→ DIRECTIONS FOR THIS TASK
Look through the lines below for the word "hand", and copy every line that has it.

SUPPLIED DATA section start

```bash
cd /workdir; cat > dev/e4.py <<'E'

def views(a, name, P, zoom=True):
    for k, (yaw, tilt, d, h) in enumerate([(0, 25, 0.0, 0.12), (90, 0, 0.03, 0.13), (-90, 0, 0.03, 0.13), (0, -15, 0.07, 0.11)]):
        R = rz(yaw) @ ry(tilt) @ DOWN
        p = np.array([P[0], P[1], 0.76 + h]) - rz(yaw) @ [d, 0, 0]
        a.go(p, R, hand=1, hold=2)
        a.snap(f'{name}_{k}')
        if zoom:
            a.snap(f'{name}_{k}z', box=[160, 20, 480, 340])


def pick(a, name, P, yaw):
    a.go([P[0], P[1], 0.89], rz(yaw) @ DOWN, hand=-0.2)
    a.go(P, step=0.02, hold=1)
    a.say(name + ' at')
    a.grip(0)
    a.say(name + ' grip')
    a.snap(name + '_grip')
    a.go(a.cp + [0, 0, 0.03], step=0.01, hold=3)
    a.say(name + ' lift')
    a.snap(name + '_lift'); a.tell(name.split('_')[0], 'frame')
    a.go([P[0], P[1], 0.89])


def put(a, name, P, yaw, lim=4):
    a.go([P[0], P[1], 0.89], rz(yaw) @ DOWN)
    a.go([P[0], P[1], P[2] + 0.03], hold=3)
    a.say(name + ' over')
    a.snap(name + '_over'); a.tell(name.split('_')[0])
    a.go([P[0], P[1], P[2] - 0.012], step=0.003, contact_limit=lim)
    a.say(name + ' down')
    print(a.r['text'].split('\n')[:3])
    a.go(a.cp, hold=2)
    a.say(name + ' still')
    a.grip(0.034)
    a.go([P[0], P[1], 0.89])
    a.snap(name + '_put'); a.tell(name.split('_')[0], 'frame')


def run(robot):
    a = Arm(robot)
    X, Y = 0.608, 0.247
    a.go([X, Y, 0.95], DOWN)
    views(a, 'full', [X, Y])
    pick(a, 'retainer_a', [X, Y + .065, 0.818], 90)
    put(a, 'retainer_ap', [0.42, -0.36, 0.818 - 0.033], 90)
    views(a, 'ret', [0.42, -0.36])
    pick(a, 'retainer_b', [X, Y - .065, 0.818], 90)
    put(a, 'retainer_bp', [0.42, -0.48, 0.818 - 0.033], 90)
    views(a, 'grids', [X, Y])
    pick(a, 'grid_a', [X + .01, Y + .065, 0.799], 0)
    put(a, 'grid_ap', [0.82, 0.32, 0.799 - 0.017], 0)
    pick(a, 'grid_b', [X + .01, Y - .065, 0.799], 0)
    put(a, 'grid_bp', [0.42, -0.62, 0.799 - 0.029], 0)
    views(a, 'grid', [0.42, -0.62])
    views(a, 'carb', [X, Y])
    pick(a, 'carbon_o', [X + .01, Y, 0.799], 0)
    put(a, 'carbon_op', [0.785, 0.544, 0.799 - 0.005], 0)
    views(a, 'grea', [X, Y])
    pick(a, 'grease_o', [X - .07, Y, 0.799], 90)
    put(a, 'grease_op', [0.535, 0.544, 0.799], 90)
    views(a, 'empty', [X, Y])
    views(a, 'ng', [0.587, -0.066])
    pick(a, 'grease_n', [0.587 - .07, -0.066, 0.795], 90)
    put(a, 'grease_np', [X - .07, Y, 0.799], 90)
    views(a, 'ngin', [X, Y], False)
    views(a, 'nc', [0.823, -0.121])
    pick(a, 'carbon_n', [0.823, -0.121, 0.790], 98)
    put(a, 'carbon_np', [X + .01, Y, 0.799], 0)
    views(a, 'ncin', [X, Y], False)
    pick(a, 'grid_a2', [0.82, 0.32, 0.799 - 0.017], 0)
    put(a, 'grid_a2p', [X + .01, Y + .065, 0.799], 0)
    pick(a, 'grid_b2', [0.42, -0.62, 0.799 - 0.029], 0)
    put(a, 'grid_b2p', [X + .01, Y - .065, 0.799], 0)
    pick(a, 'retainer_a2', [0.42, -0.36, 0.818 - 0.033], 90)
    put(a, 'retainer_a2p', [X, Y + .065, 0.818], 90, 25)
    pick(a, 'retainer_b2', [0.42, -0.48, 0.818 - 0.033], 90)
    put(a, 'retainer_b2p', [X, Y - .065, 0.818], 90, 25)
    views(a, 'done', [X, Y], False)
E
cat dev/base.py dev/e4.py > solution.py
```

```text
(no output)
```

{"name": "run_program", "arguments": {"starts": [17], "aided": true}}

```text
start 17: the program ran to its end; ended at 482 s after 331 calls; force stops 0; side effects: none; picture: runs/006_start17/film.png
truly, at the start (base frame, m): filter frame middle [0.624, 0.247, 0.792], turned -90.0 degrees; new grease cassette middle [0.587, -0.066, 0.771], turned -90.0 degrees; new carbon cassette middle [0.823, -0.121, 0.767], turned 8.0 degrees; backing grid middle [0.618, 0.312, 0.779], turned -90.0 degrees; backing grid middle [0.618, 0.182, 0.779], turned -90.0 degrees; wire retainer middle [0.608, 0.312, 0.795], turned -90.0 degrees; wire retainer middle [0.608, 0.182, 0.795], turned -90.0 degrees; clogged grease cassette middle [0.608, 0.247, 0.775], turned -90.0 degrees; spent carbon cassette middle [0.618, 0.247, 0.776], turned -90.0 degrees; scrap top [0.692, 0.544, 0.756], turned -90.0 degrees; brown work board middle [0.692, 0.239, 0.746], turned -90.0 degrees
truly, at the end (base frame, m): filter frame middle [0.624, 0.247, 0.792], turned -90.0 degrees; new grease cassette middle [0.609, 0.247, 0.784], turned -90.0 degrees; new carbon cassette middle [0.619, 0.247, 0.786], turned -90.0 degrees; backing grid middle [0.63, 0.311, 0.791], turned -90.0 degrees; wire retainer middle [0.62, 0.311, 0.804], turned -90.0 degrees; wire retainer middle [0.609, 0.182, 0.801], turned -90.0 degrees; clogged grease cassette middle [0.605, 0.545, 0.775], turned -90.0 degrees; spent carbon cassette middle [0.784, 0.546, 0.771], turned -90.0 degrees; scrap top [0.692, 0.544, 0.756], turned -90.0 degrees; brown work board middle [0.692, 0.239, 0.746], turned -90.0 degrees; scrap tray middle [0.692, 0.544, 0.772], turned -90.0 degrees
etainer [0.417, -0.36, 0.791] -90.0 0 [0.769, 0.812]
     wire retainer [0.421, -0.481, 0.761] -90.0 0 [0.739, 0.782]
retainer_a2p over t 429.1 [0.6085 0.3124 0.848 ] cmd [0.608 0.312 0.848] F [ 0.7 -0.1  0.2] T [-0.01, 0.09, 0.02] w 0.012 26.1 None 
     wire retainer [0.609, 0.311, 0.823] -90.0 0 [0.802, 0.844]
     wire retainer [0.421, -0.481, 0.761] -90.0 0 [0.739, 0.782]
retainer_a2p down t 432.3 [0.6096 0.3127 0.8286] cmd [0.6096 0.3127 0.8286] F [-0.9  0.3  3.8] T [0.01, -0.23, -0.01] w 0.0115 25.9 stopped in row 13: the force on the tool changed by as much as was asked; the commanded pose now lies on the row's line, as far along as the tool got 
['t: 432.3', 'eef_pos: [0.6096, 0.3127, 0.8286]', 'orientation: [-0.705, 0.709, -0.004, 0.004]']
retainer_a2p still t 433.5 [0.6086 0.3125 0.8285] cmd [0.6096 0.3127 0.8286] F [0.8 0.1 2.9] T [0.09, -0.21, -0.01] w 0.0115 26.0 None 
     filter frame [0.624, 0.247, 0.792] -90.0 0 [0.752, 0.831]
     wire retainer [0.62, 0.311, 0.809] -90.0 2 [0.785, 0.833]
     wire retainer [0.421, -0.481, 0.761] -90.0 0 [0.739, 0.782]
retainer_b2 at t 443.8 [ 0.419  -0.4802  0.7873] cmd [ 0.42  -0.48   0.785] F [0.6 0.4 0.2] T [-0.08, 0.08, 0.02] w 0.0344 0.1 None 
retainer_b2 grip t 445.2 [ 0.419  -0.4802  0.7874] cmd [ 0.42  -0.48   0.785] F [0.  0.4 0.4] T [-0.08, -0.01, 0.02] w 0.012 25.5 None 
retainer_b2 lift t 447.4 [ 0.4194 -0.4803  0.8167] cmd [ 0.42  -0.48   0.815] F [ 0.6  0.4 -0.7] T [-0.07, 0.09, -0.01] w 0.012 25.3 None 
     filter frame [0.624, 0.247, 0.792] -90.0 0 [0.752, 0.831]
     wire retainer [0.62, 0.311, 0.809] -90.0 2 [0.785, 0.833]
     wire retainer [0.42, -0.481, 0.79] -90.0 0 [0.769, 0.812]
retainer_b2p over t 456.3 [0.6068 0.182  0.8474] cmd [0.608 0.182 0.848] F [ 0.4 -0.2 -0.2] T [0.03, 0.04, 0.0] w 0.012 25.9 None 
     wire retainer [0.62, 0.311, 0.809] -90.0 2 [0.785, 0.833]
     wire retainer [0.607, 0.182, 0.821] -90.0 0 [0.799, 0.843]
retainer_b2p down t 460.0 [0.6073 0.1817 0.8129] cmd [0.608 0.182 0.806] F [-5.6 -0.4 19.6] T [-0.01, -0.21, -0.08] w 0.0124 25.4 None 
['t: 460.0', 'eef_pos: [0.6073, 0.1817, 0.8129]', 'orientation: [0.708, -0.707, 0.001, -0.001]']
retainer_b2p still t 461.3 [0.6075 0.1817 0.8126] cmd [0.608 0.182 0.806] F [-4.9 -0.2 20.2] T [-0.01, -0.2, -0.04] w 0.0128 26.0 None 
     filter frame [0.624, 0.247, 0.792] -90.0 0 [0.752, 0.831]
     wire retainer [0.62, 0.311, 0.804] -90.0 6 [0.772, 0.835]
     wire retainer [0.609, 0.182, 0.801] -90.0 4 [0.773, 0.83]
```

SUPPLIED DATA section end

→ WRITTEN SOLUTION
        a.go(p, R, hand=1, hold=2)
    a.go([P[0], P[1], 0.89], rz(yaw) @ DOWN, hand=-0.2)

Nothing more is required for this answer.